2 1⁄4 cups unbleached all-purpose flour

1 teaspoon baking soda

1 teaspoon salt

1 cup firmly packed dark brown sugar

12 tablespoons (11⁄2 sticks / 6 oz.) unsalted butter, at room temp.

1⁄2 cup granulated sugar

1 tablespoon light corn syrup

1 large egg, at room temp.

1 large egg yolk, at room temp.

2 tablespoons good bourbon or whiskey (William liked Jack Daniels)
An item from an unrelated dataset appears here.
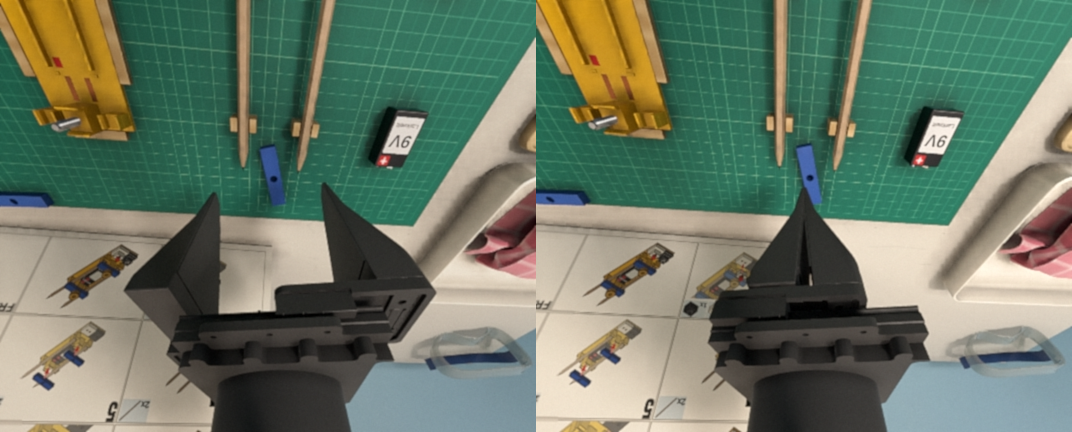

1 teaspoon pure vanilla extract

1 (12 oz) bag Ghirardelli double chocolate bittersweet chips

Heat oven to 325° F. Line baking sheets with parchment paper.Whisk together flour, baking soda, and salt in a medium bowl. In a large bowl, cream butter, both sugars and corn syrup on high. Beat in egg, egg yolk, bourbon and vanilla. Reduce speed to low and mix the flour mixture in gradually until just combined. Stir in chocolate chips. Drop onto prepared sheets in 2 tablespoon (1 oz.) cookie scoops, leaving 2-inches between each cookie. Bake until cookies are lightly browned on the edges (rotating pans halfway through if baking two at once), 18 to 20 minutes. Let cool on baking sheets for 5 minutes before transferring to a wire rack to finish cooling. Makes 3 dozen.

Note: Once you’ve scooped the dough into balls, you can freeze them like this on the trays. Transfer the frozen balls to a freezer-safe zippered bag for up to 1 month. Do not thaw before baking.

Thanks to my friend Debbie Vanni for the Art Smith Book from her culinary cellar.